Small-scale cricket farming was developed in Thailand nearly 20 years ago. Domestication of wild insect species has been proposed to relieve pressure on the hunting and collecting of wild populations as well as to create a safe food product for consumers and generate rural employment. The easy-to-implement and low-investment farming techniques faced few barriers to their adoption, partially due to the existing prevalence of insects (including crickets) within the local diet.

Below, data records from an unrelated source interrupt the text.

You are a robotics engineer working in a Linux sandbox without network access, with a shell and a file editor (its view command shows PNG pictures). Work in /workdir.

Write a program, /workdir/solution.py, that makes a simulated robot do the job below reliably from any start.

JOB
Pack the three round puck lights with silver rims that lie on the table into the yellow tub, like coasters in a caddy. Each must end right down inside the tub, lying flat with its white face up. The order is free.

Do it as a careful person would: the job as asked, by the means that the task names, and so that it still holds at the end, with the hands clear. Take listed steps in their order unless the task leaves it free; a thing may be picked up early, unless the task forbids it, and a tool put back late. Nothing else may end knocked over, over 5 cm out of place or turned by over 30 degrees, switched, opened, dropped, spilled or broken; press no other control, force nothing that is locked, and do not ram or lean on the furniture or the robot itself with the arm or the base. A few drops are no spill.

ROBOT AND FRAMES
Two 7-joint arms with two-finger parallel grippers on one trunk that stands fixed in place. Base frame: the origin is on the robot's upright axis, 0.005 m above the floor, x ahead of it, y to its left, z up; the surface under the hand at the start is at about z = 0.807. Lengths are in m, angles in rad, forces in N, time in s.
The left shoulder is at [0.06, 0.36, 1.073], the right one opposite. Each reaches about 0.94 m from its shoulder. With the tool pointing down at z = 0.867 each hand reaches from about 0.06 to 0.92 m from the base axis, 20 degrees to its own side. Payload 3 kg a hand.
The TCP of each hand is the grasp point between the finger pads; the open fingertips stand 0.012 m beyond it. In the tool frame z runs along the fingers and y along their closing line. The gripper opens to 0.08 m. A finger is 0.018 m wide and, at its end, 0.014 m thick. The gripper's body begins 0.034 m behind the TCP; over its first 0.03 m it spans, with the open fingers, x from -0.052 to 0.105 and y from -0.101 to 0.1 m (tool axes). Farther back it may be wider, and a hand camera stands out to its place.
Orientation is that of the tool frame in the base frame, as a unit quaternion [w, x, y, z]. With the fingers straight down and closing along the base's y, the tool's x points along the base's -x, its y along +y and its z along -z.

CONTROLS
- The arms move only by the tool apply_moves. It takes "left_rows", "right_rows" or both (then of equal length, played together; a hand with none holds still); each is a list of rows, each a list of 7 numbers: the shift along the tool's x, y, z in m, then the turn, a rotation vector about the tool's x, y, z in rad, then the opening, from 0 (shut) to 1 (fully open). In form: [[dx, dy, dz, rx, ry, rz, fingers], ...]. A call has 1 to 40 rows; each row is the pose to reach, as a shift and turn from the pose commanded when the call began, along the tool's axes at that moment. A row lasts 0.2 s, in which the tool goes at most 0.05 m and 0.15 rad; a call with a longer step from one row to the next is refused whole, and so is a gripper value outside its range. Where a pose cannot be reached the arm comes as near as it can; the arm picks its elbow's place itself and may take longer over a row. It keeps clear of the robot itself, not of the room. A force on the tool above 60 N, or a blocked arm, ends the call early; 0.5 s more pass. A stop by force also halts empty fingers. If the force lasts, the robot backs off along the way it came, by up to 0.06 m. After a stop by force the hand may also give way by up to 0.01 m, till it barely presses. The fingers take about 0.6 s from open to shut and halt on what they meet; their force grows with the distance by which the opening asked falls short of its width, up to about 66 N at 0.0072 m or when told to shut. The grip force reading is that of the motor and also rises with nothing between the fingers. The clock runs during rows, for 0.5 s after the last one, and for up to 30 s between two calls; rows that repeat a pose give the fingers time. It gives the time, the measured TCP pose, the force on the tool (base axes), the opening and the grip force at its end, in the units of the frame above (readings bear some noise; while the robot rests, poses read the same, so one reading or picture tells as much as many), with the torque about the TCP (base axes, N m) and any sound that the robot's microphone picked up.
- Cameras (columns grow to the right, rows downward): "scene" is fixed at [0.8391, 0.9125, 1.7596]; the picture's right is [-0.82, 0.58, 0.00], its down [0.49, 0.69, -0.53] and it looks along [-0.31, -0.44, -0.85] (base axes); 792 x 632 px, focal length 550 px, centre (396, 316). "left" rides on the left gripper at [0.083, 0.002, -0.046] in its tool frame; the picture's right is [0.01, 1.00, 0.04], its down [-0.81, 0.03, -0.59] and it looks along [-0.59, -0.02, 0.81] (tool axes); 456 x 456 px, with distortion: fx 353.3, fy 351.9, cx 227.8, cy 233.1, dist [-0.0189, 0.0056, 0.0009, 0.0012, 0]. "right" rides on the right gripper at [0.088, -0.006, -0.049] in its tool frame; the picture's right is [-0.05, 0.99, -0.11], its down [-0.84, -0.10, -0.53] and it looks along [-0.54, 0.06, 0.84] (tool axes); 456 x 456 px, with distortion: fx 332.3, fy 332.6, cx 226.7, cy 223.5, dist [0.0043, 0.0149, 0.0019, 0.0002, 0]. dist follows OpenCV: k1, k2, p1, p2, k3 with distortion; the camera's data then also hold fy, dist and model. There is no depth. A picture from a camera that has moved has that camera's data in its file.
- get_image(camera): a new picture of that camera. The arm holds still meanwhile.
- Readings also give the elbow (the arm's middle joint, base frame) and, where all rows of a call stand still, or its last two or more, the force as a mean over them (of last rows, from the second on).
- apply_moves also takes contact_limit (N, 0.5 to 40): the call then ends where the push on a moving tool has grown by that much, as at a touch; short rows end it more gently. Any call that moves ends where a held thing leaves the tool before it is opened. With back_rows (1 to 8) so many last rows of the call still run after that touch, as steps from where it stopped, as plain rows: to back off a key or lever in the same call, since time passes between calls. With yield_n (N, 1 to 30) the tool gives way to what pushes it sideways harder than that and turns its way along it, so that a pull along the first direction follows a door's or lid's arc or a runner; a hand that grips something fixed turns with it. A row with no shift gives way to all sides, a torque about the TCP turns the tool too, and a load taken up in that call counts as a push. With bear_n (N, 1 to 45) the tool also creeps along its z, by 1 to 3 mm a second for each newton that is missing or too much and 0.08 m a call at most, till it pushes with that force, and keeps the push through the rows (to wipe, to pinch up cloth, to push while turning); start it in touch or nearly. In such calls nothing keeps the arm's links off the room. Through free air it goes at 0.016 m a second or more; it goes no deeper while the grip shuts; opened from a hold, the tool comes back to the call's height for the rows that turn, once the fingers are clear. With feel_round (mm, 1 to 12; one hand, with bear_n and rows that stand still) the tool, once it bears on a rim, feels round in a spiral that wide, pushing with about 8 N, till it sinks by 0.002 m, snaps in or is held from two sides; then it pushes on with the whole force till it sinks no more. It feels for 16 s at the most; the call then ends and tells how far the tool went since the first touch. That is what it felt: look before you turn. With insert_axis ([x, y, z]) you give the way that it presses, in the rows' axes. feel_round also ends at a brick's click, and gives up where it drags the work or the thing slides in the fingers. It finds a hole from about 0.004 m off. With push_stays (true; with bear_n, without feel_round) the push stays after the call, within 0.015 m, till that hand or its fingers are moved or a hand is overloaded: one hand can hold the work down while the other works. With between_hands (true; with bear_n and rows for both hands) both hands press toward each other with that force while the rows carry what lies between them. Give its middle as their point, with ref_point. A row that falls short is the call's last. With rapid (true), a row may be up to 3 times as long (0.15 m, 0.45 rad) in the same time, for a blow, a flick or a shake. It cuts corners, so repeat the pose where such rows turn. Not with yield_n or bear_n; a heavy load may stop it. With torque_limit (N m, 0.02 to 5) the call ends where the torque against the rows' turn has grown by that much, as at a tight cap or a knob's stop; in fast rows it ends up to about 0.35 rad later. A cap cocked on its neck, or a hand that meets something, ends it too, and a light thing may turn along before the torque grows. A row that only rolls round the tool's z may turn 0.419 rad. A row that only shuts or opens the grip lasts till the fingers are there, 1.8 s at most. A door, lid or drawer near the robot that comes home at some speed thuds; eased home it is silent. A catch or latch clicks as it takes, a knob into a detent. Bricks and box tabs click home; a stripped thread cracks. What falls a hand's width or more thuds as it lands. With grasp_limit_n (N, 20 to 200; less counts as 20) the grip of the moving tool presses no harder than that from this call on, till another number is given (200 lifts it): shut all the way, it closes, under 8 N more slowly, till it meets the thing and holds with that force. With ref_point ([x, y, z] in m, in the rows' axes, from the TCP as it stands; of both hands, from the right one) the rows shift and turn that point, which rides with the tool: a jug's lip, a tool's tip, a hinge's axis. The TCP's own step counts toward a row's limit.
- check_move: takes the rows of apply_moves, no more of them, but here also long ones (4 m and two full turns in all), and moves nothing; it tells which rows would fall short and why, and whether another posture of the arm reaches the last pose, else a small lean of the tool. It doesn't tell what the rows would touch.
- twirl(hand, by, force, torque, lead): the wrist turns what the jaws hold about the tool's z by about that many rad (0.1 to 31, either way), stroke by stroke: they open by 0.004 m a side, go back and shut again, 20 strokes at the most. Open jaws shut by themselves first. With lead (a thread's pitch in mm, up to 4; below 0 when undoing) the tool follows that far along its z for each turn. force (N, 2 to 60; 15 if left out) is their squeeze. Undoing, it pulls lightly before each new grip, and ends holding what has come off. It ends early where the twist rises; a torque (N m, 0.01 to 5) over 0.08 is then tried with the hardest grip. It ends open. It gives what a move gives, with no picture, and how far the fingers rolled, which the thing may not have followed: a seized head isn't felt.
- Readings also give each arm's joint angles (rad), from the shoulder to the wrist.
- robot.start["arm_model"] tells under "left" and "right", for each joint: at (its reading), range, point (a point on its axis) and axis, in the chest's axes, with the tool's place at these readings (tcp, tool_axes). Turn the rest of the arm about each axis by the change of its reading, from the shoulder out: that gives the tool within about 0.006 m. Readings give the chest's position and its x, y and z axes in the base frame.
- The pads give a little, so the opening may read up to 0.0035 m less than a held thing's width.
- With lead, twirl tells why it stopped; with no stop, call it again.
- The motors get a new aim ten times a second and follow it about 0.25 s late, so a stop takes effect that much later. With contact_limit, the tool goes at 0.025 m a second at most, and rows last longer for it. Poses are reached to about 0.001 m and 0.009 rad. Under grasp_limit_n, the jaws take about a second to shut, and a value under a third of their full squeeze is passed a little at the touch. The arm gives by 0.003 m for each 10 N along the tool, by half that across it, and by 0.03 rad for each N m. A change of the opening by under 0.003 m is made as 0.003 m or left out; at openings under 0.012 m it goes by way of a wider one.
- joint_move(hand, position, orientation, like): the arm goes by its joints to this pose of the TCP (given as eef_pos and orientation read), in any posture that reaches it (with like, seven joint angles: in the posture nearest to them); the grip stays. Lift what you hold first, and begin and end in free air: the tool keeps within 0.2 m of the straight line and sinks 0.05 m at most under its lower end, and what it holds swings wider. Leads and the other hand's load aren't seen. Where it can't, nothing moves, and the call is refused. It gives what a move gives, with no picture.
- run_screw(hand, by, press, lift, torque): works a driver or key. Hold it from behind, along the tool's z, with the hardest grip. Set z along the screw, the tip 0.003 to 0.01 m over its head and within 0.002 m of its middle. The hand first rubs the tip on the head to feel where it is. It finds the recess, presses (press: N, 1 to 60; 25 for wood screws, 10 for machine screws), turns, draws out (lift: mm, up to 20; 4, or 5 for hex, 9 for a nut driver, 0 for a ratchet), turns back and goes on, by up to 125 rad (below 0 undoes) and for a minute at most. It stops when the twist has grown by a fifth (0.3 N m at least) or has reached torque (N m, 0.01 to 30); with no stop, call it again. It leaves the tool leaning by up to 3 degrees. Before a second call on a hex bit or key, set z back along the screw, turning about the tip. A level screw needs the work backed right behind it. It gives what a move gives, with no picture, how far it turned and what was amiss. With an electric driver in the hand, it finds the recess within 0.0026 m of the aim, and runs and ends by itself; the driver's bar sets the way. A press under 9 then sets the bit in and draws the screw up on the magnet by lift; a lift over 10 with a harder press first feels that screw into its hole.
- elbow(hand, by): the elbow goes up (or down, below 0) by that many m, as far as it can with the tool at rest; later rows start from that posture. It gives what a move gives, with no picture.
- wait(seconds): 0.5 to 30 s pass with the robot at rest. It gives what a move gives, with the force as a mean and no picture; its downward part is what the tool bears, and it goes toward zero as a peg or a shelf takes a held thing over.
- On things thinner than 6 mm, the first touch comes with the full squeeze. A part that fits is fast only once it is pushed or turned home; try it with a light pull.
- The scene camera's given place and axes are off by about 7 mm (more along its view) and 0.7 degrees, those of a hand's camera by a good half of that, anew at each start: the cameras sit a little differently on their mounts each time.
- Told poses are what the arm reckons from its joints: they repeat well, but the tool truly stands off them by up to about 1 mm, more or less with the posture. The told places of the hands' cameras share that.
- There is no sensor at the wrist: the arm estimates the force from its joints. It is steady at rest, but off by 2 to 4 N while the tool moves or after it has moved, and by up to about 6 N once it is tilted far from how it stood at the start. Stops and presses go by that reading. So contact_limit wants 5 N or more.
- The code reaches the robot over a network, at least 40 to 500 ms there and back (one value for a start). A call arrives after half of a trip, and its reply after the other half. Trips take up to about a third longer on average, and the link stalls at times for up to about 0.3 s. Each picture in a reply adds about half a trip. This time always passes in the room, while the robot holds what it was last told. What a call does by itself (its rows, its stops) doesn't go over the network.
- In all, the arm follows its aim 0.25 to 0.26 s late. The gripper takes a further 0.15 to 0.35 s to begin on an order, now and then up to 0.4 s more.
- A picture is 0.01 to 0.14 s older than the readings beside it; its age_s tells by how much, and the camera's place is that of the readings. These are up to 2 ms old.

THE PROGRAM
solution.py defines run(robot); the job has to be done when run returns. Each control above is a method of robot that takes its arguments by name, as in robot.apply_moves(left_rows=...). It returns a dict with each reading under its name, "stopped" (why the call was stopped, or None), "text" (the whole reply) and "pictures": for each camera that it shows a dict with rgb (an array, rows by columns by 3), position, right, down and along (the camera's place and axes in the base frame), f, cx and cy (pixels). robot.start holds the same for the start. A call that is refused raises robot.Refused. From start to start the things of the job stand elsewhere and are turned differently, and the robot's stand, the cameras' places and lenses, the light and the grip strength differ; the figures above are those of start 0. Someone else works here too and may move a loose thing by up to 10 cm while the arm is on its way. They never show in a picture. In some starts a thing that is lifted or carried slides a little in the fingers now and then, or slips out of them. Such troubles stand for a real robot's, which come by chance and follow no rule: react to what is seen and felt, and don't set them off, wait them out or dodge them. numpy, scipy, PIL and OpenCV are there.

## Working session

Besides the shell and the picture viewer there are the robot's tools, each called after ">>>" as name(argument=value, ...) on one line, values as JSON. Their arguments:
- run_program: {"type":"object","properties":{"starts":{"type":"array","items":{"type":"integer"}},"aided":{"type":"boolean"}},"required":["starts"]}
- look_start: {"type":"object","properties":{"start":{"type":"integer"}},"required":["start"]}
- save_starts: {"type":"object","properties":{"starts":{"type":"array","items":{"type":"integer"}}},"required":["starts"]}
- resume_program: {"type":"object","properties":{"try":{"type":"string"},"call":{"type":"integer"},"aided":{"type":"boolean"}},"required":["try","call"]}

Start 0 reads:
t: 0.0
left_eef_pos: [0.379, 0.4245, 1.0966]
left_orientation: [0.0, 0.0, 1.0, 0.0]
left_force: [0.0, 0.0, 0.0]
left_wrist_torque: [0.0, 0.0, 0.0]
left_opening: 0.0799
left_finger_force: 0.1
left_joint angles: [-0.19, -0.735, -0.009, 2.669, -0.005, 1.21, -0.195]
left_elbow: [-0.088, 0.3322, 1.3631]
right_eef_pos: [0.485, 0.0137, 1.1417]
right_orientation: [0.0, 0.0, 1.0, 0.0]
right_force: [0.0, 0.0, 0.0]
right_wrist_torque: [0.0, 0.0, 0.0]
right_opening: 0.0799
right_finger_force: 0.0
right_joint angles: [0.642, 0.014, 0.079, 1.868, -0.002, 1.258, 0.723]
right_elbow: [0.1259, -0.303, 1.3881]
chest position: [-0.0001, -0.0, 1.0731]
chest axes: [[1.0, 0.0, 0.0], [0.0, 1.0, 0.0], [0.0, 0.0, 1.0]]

In our article, published in The Geographical Journal, ‘Cricket farming as a livelihood strategy in Thailand,’ we offer insight into why and how farmers have added this relatively new form of farming to their repertoire and the social and economic impacts that it has had thus far. We examine how farmers organize themselves, obtain knowledge and problem solve, and how they interact with other farmers and other stakeholders. By doing so, we formulate a complex picture of how rural communities in northern and northeastern Thailand interact with this livelihood strategy. We also explain that cricket farming was not created out of a food crisis, but rather an economic and ecological one.
This exploratory study arises from the GREEiNSECT research project which looks at producing insects as an alternative contribution the green economy in Kenya and examines the farming systems that have developed in some countries in order to gain more in-depth knowledge of their contribution to rural livelihoods. Thailand has the largest known global production of crickets for human consumption, and therefore provided a suitable region for such a case study.
About the authors: Afton Halloran is a PhD candidate within the Department of Nutrition, exercise and sports at the University of Copenhagen. Nanna Roos is a Project Coordinator at the University of Copenhagen. Yupa Hanboonsong is Associate Professor in Entomology at Khon Kaen University, Thailand.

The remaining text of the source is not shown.